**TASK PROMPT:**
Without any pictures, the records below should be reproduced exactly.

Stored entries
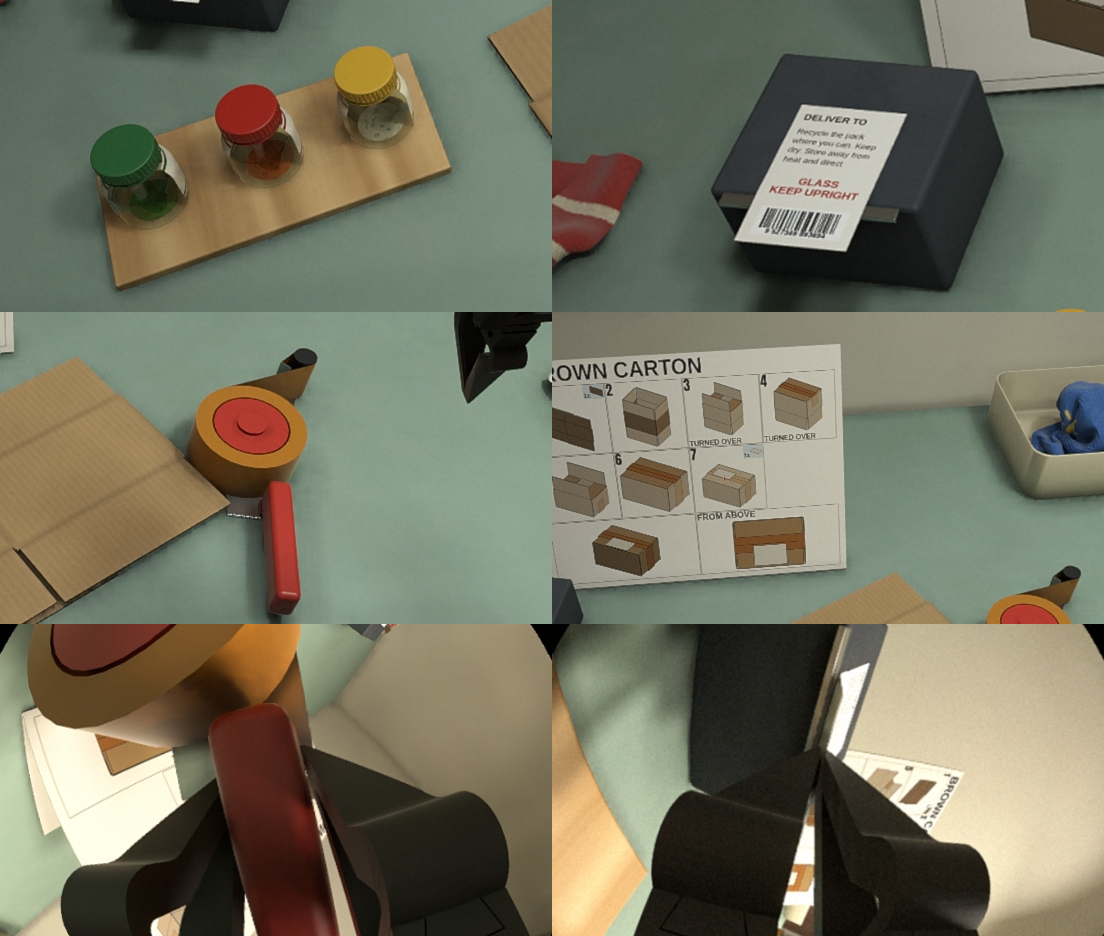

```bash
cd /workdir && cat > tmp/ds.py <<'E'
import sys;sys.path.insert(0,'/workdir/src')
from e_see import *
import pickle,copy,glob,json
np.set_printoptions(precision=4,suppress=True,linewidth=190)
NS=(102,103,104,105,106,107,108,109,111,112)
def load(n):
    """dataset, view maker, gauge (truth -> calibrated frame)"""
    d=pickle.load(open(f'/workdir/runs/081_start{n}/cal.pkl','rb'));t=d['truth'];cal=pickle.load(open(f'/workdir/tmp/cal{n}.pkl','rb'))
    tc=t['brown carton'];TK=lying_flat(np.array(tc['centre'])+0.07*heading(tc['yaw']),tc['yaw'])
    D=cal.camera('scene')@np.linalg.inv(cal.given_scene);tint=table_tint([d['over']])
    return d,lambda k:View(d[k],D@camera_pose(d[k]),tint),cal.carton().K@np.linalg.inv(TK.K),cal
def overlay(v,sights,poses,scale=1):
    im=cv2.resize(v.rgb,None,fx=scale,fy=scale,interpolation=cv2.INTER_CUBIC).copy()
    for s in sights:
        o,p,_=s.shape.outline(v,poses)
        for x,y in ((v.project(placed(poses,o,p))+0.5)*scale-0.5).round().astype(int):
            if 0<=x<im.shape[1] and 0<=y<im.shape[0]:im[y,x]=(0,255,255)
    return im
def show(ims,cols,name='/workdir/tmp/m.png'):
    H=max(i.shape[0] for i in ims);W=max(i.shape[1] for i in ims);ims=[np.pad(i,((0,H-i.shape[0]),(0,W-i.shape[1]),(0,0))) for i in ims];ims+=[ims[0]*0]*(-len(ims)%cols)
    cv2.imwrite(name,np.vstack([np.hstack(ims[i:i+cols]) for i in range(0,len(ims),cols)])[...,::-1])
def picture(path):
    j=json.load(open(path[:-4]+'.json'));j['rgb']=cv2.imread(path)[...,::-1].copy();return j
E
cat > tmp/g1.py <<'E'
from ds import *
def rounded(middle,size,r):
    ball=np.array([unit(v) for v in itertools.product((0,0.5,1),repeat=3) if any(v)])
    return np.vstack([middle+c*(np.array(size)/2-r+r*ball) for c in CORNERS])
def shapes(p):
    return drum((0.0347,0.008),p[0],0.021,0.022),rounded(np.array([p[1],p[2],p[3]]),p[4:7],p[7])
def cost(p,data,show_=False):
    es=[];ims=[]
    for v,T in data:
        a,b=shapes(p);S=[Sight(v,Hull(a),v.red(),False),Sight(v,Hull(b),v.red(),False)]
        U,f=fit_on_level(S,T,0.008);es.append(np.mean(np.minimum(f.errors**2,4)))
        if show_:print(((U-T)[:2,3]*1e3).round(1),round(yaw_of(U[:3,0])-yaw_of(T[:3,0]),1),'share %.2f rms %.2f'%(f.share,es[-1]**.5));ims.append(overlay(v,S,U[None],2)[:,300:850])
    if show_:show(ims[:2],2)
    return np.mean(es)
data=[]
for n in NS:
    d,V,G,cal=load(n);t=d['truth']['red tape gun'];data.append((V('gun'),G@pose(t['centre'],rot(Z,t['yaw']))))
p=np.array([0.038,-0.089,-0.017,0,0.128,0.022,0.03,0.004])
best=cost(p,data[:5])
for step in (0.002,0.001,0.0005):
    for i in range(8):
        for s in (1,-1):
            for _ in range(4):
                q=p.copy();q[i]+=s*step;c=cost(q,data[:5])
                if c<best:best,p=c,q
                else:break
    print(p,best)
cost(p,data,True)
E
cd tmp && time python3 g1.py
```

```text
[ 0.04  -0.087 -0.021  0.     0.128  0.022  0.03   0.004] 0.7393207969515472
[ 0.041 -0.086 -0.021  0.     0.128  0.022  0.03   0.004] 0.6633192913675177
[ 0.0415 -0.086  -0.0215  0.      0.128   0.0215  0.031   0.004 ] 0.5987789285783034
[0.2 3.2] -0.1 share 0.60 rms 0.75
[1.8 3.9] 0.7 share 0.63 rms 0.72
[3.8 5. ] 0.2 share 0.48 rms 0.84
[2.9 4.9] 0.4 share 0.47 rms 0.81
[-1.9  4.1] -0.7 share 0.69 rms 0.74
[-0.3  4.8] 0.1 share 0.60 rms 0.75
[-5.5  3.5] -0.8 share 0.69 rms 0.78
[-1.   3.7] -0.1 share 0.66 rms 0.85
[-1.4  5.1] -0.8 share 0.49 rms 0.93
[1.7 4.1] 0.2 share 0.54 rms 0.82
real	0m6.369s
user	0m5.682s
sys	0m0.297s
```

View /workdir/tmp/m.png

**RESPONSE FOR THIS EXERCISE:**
```bash
cd /workdir && cat > tmp/ds.py <<'E'
import sys;sys.path.insert(0,'/workdir/src')
from e_see import *
import pickle,copy,glob,json
np.set_printoptions(precision=4,suppress=True,linewidth=190)
NS=(102,103,104,105,106,107,108,109,111,112)
def load(n):
    """dataset, view maker, gauge (truth -> calibrated frame)"""
    d=pickle.load(open(f'/workdir/runs/081_start{n}/cal.pkl','rb'));t=d['truth'];cal=pickle.load(open(f'/workdir/tmp/cal{n}.pkl','rb'))
    tc=t['brown carton'];TK=lying_flat(np.array(tc['centre'])+0.07*heading(tc['yaw']),tc['yaw'])
    D=cal.camera('scene')@np.linalg.inv(cal.given_scene);tint=table_tint([d['over']])
    return d,lambda k:View(d[k],D@camera_pose(d[k]),tint),cal.carton().K@np.linalg.inv(TK.K),cal
def overlay(v,sights,poses,scale=1):
    im=cv2.resize(v.rgb,None,fx=scale,fy=scale,interpolation=cv2.INTER_CUBIC).copy()
    for s in sights:
        o,p,_=s.shape.outline(v,poses)
        for x,y in ((v.project(placed(poses,o,p))+0.5)*scale-0.5).round().astype(int):
            if 0<=x<im.shape[1] and 0<=y<im.shape[0]:im[y,x]=(0,255,255)
    return im
def show(ims,cols,name='/workdir/tmp/m.png'):
    H=max(i.shape[0] for i in ims);W=max(i.shape[1] for i in ims);ims=[np.pad(i,((0,H-i.shape[0]),(0,W-i.shape[1]),(0,0))) for i in ims];ims+=[ims[0]*0]*(-len(ims)%cols)
    cv2.imwrite(name,np.vstack([np.hstack(ims[i:i+cols]) for i in range(0,len(ims),cols)])[...,::-1])
def picture(path):
    j=json.load(open(path[:-4]+'.json'));j['rgb']=cv2.imread(path)[...,::-1].copy();return j
E
cat > tmp/g1.py <<'E'
from ds import *
def rounded(middle,size,r):
    ball=np.array([unit(v) for v in itertools.product((0,0.5,1),repeat=3) if any(v)])
    return np.vstack([middle+c*(np.array(size)/2-r+r*ball) for c in CORNERS])
def shapes(p):
    return drum((0.0347,0.008),p[0],0.021,0.022),rounded(np.array([p[1],p[2],p[3]]),p[4:7],p[7])
def cost(p,data,show_=False):
    es=[];ims=[]
    for v,T in data:
        a,b=shapes(p);S=[Sight(v,Hull(a),v.red(),False),Sight(v,Hull(b),v.red(),False)]
        U,f=fit_on_level(S,T,0.008);es.append(np.mean(np.minimum(f.errors**2,4)))
        if show_:print(((U-T)[:2,3]*1e3).round(1),round(yaw_of(U[:3,0])-yaw_of(T[:3,0]),1),'share %.2f rms %.2f'%(f.share,es[-1]**.5));ims.append(overlay(v,S,U[None],2)[:,300:850])
    if show_:show(ims[:2],2)
    return np.mean(es)
data=[]
for n in NS:
    d,V,G,cal=load(n);t=d['truth']['red tape gun'];data.append((V('gun'),G@pose(t['centre'],rot(Z,t['yaw']))))
p=np.array([0.038,-0.089,-0.017,0,0.128,0.022,0.03,0.004])
best=cost(p,data[:5])
for step in (0.002,0.001,0.0005):
    for i in range(8):
        for s in (1,-1):
            for _ in range(4):
                q=p.copy();q[i]+=s*step;c=cost(q,data[:5])
                if c<best:best,p=c,q
                else:break
    print(p,best)
cost(p,data,True)
E
cd tmp && time python3 g1.py
```

```text
[ 0.04  -0.087 -0.021  0.     0.128  0.022  0.03   0.004] 0.7393207969515472
[ 0.041 -0.086 -0.021  0.     0.128  0.022  0.03   0.004] 0.6633192913675177
[ 0.0415 -0.086  -0.0215  0.      0.128   0.0215  0.031   0.004 ] 0.5987789285783034
[0.2 3.2] -0.1 share 0.60 rms 0.75
[1.8 3.9] 0.7 share 0.63 rms 0.72
[3.8 5. ] 0.2 share 0.48 rms 0.84
[2.9 4.9] 0.4 share 0.47 rms 0.81
[-1.9  4.1] -0.7 share 0.69 rms 0.74
[-0.3  4.8] 0.1 share 0.60 rms 0.75
[-5.5  3.5] -0.8 share 0.69 rms 0.78
[-1.   3.7] -0.1 share 0.66 rms 0.85
[-1.4  5.1] -0.8 share 0.49 rms 0.93
[1.7 4.1] 0.2 share 0.54 rms 0.82
real	0m6.369s
user	0m5.682s
sys	0m0.297s
```

View /workdir/tmp/m.png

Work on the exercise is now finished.